Simulation analysis and multi-objective optimization design of wheel based 90° impact test

Based on the finite element simulation models of the 16-inch assembled wheel for 90° impact tests, a multi-objective lightweight design method was proposed. In this method the material properties, structure parameters and 90° impact performance of the wheel were considered. The plastic strain and deformation of the spoke and rim of the wheel during hammer impact facing the window and hammer impact facing the valve window were obtained, which meet the wheel impact test standard and can be optimized furthermore. Mesh morphing technology was employed to build the parametric models of the assembled wheel, which was used to define the design variables, and the mass and 90° impact performance were defined as the objective functions. Then, the Optimal Latin Hypercube design and Hammersley design were used to fit the Kriging surrogate model of the target response value and to validate the precision of the surrogate model in Isight software platform, where the DEP-MeshWorks and LS-DYNA software were integrated. Finally, Non-dominate Sort Genetic Algorithm (NSGA-II) was adopted to perform the multi-objective optimization of the wheel.

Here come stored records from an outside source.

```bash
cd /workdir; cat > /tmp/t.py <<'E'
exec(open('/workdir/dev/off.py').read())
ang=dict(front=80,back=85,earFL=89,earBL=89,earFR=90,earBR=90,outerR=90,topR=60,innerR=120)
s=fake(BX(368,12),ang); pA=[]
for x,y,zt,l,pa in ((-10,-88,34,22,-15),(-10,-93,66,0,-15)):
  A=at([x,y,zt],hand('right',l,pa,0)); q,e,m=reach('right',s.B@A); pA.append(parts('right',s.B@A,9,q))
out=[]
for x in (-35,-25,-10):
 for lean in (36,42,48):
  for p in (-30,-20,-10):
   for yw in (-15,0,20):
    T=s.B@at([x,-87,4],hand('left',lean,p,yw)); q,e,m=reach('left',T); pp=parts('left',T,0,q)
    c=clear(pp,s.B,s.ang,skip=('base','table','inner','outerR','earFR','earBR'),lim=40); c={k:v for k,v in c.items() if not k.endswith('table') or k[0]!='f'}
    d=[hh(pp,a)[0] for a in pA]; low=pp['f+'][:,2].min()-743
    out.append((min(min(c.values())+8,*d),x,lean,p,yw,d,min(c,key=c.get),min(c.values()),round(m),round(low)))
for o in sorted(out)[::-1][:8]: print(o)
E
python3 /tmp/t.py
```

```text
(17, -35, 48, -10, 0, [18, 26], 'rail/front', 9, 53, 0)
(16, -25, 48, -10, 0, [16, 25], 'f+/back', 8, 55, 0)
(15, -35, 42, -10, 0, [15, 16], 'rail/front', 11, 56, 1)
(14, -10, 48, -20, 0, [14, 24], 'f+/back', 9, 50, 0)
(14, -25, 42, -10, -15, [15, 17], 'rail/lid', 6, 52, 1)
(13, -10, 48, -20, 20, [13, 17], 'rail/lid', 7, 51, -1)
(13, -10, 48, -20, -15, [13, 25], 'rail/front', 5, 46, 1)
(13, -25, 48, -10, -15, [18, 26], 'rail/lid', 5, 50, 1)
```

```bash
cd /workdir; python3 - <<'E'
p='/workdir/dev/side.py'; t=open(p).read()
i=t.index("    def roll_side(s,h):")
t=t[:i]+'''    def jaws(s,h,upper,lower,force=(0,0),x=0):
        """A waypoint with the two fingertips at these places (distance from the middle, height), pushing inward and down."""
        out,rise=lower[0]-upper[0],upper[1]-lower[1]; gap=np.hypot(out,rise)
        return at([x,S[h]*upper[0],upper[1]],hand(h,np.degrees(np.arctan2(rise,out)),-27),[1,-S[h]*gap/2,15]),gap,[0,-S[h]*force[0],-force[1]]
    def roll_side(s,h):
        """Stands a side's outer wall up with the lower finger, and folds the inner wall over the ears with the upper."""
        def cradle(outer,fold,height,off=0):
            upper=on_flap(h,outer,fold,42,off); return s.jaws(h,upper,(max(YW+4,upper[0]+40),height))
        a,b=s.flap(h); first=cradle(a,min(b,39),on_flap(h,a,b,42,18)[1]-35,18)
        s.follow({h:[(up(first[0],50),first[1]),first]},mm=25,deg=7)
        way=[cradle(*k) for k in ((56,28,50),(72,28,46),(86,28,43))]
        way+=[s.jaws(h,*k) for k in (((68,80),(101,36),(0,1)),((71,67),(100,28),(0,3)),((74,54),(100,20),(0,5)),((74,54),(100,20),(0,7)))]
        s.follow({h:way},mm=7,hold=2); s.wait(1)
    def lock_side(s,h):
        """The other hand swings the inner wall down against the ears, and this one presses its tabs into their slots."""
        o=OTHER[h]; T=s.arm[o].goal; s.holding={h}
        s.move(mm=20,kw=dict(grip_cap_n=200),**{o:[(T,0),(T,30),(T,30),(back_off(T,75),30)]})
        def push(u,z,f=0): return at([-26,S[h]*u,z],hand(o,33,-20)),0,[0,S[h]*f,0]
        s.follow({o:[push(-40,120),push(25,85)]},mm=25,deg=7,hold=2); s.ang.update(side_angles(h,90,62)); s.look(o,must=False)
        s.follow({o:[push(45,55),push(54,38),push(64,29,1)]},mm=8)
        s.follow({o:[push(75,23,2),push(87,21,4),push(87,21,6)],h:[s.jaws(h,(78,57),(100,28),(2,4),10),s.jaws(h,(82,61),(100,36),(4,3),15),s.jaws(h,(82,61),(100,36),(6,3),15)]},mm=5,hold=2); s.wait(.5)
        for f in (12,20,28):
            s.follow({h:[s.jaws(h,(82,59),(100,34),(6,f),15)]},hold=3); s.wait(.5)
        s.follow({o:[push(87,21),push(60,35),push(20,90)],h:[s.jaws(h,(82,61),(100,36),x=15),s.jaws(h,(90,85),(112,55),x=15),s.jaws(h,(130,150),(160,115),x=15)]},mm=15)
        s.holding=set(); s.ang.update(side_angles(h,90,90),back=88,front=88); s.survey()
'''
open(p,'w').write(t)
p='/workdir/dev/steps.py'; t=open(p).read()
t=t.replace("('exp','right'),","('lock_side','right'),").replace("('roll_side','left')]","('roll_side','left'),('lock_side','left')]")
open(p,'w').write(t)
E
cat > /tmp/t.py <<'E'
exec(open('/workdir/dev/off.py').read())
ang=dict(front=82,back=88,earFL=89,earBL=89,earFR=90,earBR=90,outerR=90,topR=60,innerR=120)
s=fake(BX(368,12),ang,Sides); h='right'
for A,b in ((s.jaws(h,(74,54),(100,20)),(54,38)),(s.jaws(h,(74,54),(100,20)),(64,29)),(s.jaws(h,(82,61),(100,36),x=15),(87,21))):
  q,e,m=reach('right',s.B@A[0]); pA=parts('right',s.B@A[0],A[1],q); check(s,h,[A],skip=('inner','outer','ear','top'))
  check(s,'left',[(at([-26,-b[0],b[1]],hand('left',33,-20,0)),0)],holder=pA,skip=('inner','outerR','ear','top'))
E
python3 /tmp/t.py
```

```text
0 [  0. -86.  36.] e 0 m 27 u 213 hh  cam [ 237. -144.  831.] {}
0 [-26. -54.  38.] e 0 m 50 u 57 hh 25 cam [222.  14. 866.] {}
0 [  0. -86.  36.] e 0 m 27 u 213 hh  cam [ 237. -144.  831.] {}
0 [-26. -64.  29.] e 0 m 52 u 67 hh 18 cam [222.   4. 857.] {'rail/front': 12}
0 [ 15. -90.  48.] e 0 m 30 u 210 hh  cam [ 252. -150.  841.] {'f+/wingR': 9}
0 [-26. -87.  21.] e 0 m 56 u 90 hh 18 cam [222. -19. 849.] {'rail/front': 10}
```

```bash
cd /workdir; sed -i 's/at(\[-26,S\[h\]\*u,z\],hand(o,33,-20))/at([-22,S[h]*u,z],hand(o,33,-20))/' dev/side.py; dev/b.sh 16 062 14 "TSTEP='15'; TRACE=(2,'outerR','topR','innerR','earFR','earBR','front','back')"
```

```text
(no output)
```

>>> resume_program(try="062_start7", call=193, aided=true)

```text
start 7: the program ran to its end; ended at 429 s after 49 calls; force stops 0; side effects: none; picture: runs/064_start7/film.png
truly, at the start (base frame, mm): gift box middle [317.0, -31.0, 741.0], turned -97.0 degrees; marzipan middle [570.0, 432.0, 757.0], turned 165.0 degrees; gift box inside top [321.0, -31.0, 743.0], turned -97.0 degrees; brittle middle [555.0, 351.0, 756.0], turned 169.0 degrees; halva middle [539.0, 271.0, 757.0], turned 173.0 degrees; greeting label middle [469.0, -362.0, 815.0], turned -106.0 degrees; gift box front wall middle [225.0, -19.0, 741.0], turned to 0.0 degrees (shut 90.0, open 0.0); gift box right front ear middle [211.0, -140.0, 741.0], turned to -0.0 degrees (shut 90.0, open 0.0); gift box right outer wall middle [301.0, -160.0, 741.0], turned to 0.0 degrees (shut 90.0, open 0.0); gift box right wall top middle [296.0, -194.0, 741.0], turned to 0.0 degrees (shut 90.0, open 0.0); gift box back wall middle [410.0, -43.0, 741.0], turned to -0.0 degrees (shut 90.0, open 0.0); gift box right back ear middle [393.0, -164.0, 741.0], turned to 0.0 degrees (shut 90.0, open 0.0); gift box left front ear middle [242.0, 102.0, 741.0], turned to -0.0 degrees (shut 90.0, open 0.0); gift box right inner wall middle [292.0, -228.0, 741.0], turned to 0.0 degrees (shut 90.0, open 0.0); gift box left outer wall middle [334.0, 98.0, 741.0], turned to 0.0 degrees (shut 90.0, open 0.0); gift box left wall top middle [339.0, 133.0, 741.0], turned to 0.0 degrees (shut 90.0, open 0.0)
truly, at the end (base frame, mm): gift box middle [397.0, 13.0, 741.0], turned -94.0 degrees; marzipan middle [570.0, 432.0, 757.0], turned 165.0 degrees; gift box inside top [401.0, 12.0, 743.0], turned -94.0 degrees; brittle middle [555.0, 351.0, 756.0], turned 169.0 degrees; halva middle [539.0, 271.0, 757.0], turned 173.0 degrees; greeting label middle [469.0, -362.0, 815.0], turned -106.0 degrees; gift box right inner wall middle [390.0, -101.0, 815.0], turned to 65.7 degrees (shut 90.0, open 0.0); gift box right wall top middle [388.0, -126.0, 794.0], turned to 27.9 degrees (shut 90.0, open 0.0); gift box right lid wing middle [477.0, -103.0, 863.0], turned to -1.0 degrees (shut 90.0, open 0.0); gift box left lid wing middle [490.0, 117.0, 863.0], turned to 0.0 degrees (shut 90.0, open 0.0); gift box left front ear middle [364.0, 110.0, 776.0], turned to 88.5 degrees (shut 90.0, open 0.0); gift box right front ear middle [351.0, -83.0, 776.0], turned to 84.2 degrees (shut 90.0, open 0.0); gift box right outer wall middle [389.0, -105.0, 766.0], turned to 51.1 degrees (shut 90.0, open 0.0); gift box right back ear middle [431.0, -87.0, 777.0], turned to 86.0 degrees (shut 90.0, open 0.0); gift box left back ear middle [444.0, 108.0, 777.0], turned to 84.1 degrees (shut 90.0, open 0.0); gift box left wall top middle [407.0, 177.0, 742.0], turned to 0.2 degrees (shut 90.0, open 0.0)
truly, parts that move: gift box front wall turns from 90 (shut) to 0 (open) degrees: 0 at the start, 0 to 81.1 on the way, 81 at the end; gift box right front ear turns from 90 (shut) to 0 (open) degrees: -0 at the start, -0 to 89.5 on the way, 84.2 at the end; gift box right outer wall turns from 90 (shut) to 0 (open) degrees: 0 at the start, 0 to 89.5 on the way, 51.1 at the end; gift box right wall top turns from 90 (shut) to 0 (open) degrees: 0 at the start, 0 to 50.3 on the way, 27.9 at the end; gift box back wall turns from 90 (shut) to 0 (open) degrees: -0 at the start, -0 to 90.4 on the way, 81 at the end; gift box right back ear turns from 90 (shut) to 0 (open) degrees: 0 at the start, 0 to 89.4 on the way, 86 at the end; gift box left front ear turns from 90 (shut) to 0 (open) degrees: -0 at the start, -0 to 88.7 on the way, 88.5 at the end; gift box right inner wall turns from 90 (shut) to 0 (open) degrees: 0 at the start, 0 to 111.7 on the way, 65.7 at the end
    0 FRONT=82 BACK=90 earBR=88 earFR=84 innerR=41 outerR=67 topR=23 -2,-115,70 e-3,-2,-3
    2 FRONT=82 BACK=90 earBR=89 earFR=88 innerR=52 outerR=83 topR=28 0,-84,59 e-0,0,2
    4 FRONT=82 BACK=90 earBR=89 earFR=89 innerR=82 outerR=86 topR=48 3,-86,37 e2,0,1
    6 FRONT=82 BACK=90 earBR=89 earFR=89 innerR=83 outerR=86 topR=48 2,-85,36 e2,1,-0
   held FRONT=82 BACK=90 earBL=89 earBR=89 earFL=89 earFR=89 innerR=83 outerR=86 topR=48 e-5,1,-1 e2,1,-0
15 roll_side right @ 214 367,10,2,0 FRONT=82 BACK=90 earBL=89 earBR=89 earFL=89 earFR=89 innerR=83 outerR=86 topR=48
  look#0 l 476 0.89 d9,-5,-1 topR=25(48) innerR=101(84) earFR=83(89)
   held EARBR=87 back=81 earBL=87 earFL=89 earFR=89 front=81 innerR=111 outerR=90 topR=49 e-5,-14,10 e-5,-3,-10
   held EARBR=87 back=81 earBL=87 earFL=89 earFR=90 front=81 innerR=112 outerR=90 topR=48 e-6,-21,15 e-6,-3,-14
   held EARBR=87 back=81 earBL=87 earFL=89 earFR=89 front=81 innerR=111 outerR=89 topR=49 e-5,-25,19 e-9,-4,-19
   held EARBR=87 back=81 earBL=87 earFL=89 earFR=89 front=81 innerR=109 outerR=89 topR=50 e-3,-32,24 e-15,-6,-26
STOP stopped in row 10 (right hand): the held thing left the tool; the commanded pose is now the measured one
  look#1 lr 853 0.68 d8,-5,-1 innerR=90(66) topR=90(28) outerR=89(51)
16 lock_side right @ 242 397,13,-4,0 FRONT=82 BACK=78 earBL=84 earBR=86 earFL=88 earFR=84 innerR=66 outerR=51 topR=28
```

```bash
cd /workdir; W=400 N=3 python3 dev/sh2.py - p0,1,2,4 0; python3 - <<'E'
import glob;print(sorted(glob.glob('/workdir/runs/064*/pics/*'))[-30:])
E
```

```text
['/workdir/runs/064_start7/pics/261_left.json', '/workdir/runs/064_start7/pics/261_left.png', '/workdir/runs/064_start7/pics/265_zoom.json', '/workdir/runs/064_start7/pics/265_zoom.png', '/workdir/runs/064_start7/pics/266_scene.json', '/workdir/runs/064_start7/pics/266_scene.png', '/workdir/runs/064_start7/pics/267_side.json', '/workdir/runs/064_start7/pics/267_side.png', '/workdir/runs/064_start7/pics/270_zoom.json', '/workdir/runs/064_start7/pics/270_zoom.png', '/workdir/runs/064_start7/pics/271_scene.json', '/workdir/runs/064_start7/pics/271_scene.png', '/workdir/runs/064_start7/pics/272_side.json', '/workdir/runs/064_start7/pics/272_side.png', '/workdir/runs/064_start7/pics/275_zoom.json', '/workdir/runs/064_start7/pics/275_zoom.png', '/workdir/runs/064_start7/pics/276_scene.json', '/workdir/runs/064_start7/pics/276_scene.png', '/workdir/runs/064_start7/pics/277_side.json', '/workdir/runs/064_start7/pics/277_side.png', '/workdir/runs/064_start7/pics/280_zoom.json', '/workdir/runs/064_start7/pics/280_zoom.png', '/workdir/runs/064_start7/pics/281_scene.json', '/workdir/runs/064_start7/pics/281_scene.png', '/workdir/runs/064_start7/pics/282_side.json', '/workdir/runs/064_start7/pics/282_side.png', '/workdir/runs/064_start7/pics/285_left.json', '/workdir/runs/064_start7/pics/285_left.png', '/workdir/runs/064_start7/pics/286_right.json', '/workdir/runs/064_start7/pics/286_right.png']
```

The weight of the optimized assembled wheel was 28.28% less than that of the same type cast aluminum alloy wheel. According to 90° impact test standard for wheel, the test for the optimized wheels were conducted to validate the high-accuracy simulation results by comparing the simulation and test values of equivalent strain and maximum acceleration on the measuring points. © 2019, Editorial Board of Jilin University. All right reserved.